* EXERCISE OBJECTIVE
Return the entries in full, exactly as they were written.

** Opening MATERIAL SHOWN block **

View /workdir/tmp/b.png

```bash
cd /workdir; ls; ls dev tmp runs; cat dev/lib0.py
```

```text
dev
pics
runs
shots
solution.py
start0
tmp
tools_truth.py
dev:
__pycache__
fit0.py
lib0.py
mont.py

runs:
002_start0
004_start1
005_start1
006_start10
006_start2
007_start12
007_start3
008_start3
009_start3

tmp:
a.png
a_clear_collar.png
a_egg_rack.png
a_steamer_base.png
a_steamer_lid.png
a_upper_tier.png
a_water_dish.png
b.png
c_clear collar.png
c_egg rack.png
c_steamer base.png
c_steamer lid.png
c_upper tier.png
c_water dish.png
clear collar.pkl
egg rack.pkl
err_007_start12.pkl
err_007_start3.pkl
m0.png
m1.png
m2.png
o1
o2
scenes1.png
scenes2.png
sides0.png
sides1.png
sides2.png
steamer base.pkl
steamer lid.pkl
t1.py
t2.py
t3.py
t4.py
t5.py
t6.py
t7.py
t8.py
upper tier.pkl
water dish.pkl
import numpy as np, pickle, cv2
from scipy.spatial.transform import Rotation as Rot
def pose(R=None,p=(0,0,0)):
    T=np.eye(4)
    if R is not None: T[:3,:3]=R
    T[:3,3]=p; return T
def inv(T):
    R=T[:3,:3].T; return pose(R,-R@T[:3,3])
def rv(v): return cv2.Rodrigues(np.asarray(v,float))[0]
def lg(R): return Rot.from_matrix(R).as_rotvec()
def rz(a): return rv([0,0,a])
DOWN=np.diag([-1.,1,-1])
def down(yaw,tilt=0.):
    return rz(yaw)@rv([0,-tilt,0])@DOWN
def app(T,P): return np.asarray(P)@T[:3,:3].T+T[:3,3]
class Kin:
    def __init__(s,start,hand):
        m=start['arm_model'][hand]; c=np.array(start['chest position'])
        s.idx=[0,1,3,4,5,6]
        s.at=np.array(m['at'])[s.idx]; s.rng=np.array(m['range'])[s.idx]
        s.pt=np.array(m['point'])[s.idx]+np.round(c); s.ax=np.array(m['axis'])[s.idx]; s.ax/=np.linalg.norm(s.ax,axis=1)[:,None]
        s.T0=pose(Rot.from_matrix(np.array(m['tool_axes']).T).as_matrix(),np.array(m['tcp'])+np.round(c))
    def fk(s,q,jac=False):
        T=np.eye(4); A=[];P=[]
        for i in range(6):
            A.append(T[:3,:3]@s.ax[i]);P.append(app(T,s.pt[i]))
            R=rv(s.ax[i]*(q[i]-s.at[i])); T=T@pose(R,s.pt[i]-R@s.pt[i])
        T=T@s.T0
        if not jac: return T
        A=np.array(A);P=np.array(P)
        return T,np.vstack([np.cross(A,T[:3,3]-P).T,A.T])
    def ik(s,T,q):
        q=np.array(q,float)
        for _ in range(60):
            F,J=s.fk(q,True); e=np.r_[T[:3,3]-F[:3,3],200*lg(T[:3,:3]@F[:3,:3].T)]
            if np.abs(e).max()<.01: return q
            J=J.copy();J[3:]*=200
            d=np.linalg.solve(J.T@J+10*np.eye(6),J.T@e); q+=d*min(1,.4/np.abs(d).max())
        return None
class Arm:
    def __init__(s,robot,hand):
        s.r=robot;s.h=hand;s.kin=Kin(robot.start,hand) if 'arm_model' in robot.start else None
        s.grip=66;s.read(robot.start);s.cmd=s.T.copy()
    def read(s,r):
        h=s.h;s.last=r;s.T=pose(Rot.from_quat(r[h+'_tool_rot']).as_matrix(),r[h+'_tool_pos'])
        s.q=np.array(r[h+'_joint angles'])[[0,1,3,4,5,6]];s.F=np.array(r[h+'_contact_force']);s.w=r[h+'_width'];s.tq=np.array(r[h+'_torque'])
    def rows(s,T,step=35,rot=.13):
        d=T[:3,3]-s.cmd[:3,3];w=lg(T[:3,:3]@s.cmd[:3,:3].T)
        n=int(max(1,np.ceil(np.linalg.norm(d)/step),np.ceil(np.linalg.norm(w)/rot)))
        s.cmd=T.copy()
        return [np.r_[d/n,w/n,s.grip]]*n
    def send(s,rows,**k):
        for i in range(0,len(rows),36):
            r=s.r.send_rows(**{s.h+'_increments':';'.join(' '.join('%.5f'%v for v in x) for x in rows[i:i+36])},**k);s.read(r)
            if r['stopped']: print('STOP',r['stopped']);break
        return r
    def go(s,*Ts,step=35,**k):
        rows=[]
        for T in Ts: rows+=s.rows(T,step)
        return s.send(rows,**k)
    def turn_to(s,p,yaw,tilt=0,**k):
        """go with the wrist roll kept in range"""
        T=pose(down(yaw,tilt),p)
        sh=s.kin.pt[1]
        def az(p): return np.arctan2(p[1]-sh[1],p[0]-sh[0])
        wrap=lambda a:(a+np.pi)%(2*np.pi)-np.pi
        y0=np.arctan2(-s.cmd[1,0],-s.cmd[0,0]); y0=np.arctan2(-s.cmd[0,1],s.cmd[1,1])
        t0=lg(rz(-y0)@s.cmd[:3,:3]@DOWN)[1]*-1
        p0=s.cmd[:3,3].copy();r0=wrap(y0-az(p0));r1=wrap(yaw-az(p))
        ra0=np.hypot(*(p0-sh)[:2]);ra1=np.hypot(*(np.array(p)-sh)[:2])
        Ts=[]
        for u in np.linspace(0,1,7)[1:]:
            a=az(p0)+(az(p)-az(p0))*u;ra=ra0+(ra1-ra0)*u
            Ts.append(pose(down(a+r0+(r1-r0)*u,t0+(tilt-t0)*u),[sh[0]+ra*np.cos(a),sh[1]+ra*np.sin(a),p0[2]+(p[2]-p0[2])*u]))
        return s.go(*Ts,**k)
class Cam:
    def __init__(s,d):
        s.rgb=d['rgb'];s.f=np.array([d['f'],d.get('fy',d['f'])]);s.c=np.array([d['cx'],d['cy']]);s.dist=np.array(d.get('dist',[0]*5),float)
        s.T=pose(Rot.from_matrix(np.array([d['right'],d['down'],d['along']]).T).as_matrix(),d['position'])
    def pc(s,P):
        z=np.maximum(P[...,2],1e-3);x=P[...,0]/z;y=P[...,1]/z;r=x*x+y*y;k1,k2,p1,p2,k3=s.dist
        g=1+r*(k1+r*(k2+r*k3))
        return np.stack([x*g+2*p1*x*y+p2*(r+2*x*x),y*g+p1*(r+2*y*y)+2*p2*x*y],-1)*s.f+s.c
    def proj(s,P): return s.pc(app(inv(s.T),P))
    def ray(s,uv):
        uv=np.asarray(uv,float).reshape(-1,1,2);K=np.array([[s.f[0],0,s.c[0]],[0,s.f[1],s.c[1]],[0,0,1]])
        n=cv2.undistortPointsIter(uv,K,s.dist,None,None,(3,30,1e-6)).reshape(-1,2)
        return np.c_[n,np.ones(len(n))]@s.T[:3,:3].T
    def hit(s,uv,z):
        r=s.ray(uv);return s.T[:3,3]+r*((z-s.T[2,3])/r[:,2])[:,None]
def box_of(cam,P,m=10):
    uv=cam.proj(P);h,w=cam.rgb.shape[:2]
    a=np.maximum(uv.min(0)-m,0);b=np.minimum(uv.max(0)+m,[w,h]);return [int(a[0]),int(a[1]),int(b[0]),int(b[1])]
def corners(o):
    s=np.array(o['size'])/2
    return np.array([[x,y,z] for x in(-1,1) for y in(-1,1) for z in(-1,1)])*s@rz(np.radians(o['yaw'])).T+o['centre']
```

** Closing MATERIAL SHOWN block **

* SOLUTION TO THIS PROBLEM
View /workdir/tmp/b.png

```bash
cd /workdir; ls; ls dev tmp runs; cat dev/lib0.py
```

```text
dev
pics
runs
shots
solution.py
start0
tmp
tools_truth.py
dev:
__pycache__
fit0.py
lib0.py
mont.py

runs:
002_start0
004_start1
005_start1
006_start10
006_start2
007_start12
007_start3
008_start3
009_start3

tmp:
a.png
a_clear_collar.png
a_egg_rack.png
a_steamer_base.png
a_steamer_lid.png
a_upper_tier.png
a_water_dish.png
b.png
c_clear collar.png
c_egg rack.png
c_steamer base.png
c_steamer lid.png
c_upper tier.png
c_water dish.png
clear collar.pkl
egg rack.pkl
err_007_start12.pkl
err_007_start3.pkl
m0.png
m1.png
m2.png
o1
o2
scenes1.png
scenes2.png
sides0.png
sides1.png
sides2.png
steamer base.pkl
steamer lid.pkl
t1.py
t2.py
t3.py
t4.py
t5.py
t6.py
t7.py
t8.py
upper tier.pkl
water dish.pkl
import numpy as np, pickle, cv2
from scipy.spatial.transform import Rotation as Rot
def pose(R=None,p=(0,0,0)):
    T=np.eye(4)
    if R is not None: T[:3,:3]=R
    T[:3,3]=p; return T
def inv(T):
    R=T[:3,:3].T; return pose(R,-R@T[:3,3])
def rv(v): return cv2.Rodrigues(np.asarray(v,float))[0]
def lg(R): return Rot.from_matrix(R).as_rotvec()
def rz(a): return rv([0,0,a])
DOWN=np.diag([-1.,1,-1])
def down(yaw,tilt=0.):
    return rz(yaw)@rv([0,-tilt,0])@DOWN
def app(T,P): return np.asarray(P)@T[:3,:3].T+T[:3,3]
class Kin:
    def __init__(s,start,hand):
        m=start['arm_model'][hand]; c=np.array(start['chest position'])
        s.idx=[0,1,3,4,5,6]
        s.at=np.array(m['at'])[s.idx]; s.rng=np.array(m['range'])[s.idx]
        s.pt=np.array(m['point'])[s.idx]+np.round(c); s.ax=np.array(m['axis'])[s.idx]; s.ax/=np.linalg.norm(s.ax,axis=1)[:,None]
        s.T0=pose(Rot.from_matrix(np.array(m['tool_axes']).T).as_matrix(),np.array(m['tcp'])+np.round(c))
    def fk(s,q,jac=False):
        T=np.eye(4); A=[];P=[]
        for i in range(6):
            A.append(T[:3,:3]@s.ax[i]);P.append(app(T,s.pt[i]))
            R=rv(s.ax[i]*(q[i]-s.at[i])); T=T@pose(R,s.pt[i]-R@s.pt[i])
        T=T@s.T0
        if not jac: return T
        A=np.array(A);P=np.array(P)
        return T,np.vstack([np.cross(A,T[:3,3]-P).T,A.T])
    def ik(s,T,q):
        q=np.array(q,float)
        for _ in range(60):
            F,J=s.fk(q,True); e=np.r_[T[:3,3]-F[:3,3],200*lg(T[:3,:3]@F[:3,:3].T)]
            if np.abs(e).max()<.01: return q
            J=J.copy();J[3:]*=200
            d=np.linalg.solve(J.T@J+10*np.eye(6),J.T@e); q+=d*min(1,.4/np.abs(d).max())
        return None
class Arm:
    def __init__(s,robot,hand):
        s.r=robot;s.h=hand;s.kin=Kin(robot.start,hand) if 'arm_model' in robot.start else None
        s.grip=66;s.read(robot.start);s.cmd=s.T.copy()
    def read(s,r):
        h=s.h;s.last=r;s.T=pose(Rot.from_quat(r[h+'_tool_rot']).as_matrix(),r[h+'_tool_pos'])
        s.q=np.array(r[h+'_joint angles'])[[0,1,3,4,5,6]];s.F=np.array(r[h+'_contact_force']);s.w=r[h+'_width'];s.tq=np.array(r[h+'_torque'])
    def rows(s,T,step=35,rot=.13):
        d=T[:3,3]-s.cmd[:3,3];w=lg(T[:3,:3]@s.cmd[:3,:3].T)
        n=int(max(1,np.ceil(np.linalg.norm(d)/step),np.ceil(np.linalg.norm(w)/rot)))
        s.cmd=T.copy()
        return [np.r_[d/n,w/n,s.grip]]*n
    def send(s,rows,**k):
        for i in range(0,len(rows),36):
            r=s.r.send_rows(**{s.h+'_increments':';'.join(' '.join('%.5f'%v for v in x) for x in rows[i:i+36])},**k);s.read(r)
            if r['stopped']: print('STOP',r['stopped']);break
        return r
    def go(s,*Ts,step=35,**k):
        rows=[]
        for T in Ts: rows+=s.rows(T,step)
        return s.send(rows,**k)
    def turn_to(s,p,yaw,tilt=0,**k):
        """go with the wrist roll kept in range"""
        T=pose(down(yaw,tilt),p)
        sh=s.kin.pt[1]
        def az(p): return np.arctan2(p[1]-sh[1],p[0]-sh[0])
        wrap=lambda a:(a+np.pi)%(2*np.pi)-np.pi
        y0=np.arctan2(-s.cmd[1,0],-s.cmd[0,0]); y0=np.arctan2(-s.cmd[0,1],s.cmd[1,1])
        t0=lg(rz(-y0)@s.cmd[:3,:3]@DOWN)[1]*-1
        p0=s.cmd[:3,3].copy();r0=wrap(y0-az(p0));r1=wrap(yaw-az(p))
        ra0=np.hypot(*(p0-sh)[:2]);ra1=np.hypot(*(np.array(p)-sh)[:2])
        Ts=[]
        for u in np.linspace(0,1,7)[1:]:
            a=az(p0)+(az(p)-az(p0))*u;ra=ra0+(ra1-ra0)*u
            Ts.append(pose(down(a+r0+(r1-r0)*u,t0+(tilt-t0)*u),[sh[0]+ra*np.cos(a),sh[1]+ra*np.sin(a),p0[2]+(p[2]-p0[2])*u]))
        return s.go(*Ts,**k)
class Cam:
    def __init__(s,d):
        s.rgb=d['rgb'];s.f=np.array([d['f'],d.get('fy',d['f'])]);s.c=np.array([d['cx'],d['cy']]);s.dist=np.array(d.get('dist',[0]*5),float)
        s.T=pose(Rot.from_matrix(np.array([d['right'],d['down'],d['along']]).T).as_matrix(),d['position'])
    def pc(s,P):
        z=np.maximum(P[...,2],1e-3);x=P[...,0]/z;y=P[...,1]/z;r=x*x+y*y;k1,k2,p1,p2,k3=s.dist
        g=1+r*(k1+r*(k2+r*k3))
        return np.stack([x*g+2*p1*x*y+p2*(r+2*x*x),y*g+p1*(r+2*y*y)+2*p2*x*y],-1)*s.f+s.c
    def proj(s,P): return s.pc(app(inv(s.T),P))
    def ray(s,uv):
        uv=np.asarray(uv,float).reshape(-1,1,2);K=np.array([[s.f[0],0,s.c[0]],[0,s.f[1],s.c[1]],[0,0,1]])
        n=cv2.undistortPointsIter(uv,K,s.dist,None,None,(3,30,1e-6)).reshape(-1,2)
        return np.c_[n,np.ones(len(n))]@s.T[:3,:3].T
    def hit(s,uv,z):
        r=s.ray(uv);return s.T[:3,3]+r*((z-s.T[2,3])/r[:,2])[:,None]
def box_of(cam,P,m=10):
    uv=cam.proj(P);h,w=cam.rgb.shape[:2]
    a=np.maximum(uv.min(0)-m,0);b=np.minimum(uv.max(0)+m,[w,h]);return [int(a[0]),int(a[1]),int(b[0]),int(b[1])]
def corners(o):
    s=np.array(o['size'])/2
    return np.array([[x,y,z] for x in(-1,1) for y in(-1,1) for z in(-1,1)])*s@rz(np.radians(o['yaw'])).T+o['centre']
```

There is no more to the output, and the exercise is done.